«Июль 1842 г., Париж
Добрейший, благодетельный Алексей Романович!
Мне очень больно, что я подал повод Вам думать, что я Вас совсем забыл. Я ни разу еще не писал к Вам с тех пор, как за границей, нечего оправдываться, виноват, по милости лени, но позвольте уверить Вас, что я никак не могу забыть доброжелательную душу Вашу, тем более драгоценное расположение Ваше ко мне, которое не могу вспомнить хладнокровно, а как художник, тем более, зная Ваше глубокое чувство к изящному искусству. Да, Алексей Романович, поверьте мне, что чем более я в свете, тем более чувствую цену людей редких, и потому совсем напротив тому, чтобы забыть подобных людей, но я счастлив тем, что природа одарила меня силой возблагодарить и оправдать себя пред такими доброжелателями, как Вы. Я помню, в первое время еще в Петербурге, какое родное участие принимали Вы во мне, тогда, когда я ничего не значил, это-то меня и трогает. Теперь, слава Богу, я совершенно счастлив во всем, все желают со мной познакомиться, но все это не то, что я сказал уже. Не буду продолжать мою философию, Вы, верно, поняли, что я хотел высказать. А теперь скажу весьма коротко, что я сделал и намерен. Вероятно, Вам известно, что я очень много написал с тех пор, как за границей, и как лестно всегда были приняты мои картины в Неаполе и в Риме. Много из картин моих разошлись по всем частям Европы, а из царей у Неаполитанского короля, у Папы, у Баварского (герцога), а прочие у частных лиц.
В нынешнее лето мне хотелось сделать вояж на север, и вот уже я возвращаюсь назад в Италию. Когда я был в Генуе, видел я Анну Васильевну Сарычеву, я очень рад был ее видеть, и она мне рассказала про Вас, потом я проехал Швейцарию по Рейну в Голландию, где мне очень было интересно по моей части, потом в Лондон, где видел все замечательное, и порты, а теперь уже 20 дней, как я в Париже. Здесь очень хорошо приняли меня лучшие художники Гюден и прочие, а Таннера здесь нет, и его никто здесь терпеть не может, он со всеми здесь в ссоре. Чрез пять дней я еду в Марсель и в Неаполь, заняться серьезно опять и хочу послать сюда на выставку, так просили меня многие французы, вероятно, я не могу здесь иметь первостепенную славу, какую мне дали в Италии, но все-таки пусть критикуют, пока молод, а хочется состязаться с французами.
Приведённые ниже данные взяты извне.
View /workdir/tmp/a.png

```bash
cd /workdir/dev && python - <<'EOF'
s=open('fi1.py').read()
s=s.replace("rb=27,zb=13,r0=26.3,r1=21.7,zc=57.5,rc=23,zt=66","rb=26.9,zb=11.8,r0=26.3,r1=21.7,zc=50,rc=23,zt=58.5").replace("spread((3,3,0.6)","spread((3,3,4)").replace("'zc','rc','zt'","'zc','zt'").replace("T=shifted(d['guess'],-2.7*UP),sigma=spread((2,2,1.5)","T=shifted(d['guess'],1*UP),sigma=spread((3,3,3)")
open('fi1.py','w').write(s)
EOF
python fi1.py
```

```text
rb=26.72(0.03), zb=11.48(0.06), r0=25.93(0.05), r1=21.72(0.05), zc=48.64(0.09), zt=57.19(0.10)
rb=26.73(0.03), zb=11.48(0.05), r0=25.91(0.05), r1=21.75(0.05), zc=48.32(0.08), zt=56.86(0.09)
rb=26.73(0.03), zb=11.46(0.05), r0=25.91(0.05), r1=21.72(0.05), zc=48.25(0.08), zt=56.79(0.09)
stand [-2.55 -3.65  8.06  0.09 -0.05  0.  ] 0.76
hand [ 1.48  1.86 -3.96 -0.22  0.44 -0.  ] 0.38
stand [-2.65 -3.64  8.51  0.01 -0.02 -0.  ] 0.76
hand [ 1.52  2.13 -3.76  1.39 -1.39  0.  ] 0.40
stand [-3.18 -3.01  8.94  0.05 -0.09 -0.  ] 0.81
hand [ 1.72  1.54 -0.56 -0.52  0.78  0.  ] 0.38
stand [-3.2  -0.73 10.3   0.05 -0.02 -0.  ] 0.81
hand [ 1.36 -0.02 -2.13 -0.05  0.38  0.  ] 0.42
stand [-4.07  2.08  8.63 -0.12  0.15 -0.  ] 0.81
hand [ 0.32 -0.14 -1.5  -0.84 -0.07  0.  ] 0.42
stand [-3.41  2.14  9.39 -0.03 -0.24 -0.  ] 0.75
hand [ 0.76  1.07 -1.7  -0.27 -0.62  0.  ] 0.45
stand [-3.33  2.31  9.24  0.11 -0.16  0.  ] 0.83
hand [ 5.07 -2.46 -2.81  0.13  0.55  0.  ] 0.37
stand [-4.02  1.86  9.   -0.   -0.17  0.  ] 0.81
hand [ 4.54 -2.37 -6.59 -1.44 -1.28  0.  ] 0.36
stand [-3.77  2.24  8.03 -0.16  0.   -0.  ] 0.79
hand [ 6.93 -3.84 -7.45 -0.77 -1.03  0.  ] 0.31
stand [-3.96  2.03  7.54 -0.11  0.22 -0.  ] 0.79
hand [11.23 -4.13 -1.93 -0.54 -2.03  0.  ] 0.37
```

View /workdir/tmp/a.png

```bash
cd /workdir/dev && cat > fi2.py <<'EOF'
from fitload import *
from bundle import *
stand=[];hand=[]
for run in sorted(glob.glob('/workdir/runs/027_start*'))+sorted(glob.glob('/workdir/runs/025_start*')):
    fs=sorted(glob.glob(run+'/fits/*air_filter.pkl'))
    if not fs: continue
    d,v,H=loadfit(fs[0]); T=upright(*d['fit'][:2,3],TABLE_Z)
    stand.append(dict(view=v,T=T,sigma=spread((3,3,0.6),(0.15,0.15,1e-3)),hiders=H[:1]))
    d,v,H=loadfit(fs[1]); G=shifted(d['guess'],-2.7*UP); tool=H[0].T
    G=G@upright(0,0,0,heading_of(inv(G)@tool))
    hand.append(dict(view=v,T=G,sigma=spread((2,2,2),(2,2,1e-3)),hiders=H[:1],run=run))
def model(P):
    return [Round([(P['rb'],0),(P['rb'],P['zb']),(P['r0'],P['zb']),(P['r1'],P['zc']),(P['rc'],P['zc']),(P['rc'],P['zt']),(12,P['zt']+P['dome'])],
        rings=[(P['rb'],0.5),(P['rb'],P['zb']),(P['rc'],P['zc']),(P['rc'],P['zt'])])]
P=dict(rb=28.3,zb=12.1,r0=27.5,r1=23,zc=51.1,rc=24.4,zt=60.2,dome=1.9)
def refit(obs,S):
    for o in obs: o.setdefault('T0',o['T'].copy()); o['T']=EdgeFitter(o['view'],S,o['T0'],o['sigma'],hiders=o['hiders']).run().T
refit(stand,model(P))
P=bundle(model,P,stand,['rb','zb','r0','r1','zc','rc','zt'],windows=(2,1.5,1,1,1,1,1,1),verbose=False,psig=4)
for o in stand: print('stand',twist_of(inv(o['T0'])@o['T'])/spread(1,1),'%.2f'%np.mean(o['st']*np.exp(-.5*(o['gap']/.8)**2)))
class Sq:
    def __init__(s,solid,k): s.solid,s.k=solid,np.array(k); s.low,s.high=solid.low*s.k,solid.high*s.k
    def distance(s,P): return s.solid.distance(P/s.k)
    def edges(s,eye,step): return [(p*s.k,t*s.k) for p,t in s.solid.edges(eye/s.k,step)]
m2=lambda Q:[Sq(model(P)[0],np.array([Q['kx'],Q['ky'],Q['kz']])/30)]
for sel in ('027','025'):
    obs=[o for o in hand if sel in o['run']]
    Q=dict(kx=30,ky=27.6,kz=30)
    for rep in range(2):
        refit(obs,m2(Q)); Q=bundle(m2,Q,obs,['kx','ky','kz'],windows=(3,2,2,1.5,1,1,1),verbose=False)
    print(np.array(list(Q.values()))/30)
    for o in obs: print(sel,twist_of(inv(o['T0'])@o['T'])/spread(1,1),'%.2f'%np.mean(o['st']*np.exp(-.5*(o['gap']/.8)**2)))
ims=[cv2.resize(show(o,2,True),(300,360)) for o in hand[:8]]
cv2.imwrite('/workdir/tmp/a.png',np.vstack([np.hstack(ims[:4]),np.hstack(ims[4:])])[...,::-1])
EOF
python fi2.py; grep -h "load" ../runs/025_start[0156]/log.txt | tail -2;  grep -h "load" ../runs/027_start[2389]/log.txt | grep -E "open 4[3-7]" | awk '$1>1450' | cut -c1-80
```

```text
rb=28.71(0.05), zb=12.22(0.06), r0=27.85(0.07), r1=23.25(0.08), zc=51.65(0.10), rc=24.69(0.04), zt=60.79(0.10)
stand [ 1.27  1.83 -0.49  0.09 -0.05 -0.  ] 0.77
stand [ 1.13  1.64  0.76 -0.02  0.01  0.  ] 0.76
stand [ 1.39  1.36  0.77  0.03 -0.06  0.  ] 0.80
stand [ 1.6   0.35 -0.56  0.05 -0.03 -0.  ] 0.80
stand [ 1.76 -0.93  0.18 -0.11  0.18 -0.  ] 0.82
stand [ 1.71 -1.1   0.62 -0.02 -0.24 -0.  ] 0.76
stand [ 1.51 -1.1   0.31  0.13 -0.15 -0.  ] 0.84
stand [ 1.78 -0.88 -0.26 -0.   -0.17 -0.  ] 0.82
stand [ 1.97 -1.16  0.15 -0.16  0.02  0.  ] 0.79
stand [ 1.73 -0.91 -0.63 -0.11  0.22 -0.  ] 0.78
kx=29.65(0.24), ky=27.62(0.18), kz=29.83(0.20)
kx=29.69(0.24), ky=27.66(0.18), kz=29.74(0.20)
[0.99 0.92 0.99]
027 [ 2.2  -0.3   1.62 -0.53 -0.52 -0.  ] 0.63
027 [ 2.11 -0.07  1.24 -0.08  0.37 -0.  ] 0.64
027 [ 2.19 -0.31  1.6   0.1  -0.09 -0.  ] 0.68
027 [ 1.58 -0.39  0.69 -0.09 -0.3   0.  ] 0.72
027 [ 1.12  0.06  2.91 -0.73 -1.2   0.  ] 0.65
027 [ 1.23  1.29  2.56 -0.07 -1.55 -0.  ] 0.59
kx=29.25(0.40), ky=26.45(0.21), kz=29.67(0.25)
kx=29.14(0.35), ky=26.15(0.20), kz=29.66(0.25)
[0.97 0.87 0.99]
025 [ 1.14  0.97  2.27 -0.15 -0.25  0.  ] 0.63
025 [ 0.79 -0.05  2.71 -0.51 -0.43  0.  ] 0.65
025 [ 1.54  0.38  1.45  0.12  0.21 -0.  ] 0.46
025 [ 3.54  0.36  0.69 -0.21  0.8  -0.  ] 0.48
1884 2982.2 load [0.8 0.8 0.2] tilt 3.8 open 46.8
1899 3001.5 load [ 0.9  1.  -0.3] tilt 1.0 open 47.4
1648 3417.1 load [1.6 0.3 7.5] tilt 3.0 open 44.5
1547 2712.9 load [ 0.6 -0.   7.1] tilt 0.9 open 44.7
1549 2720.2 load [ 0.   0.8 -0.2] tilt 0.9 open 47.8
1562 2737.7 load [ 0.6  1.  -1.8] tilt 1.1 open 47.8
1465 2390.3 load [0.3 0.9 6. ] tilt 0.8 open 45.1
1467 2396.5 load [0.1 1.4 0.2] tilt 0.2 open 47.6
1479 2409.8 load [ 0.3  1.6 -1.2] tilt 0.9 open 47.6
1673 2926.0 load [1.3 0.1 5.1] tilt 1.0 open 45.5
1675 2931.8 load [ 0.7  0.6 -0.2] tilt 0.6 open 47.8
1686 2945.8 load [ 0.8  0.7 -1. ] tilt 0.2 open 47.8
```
Александре Алексеевне madame Шварц[123]
мое нижайшее почтение и прошу не забыть смешного крымчака. Роману Алексеевичу и Николаю Алексеевичу и всем прочим художникам мой поклон. Буду писать к Вам из Неаполя.Ваш Айвазовский.
Нынешний год я послал к выставке петербургской картин шесть, признаюсь откровенно, они мне не очень нравятся, лучше большие у князя Витгенштейна и Толстого[124]
. Коли эти господа выставят на выставку, то может понравиться публике»[125].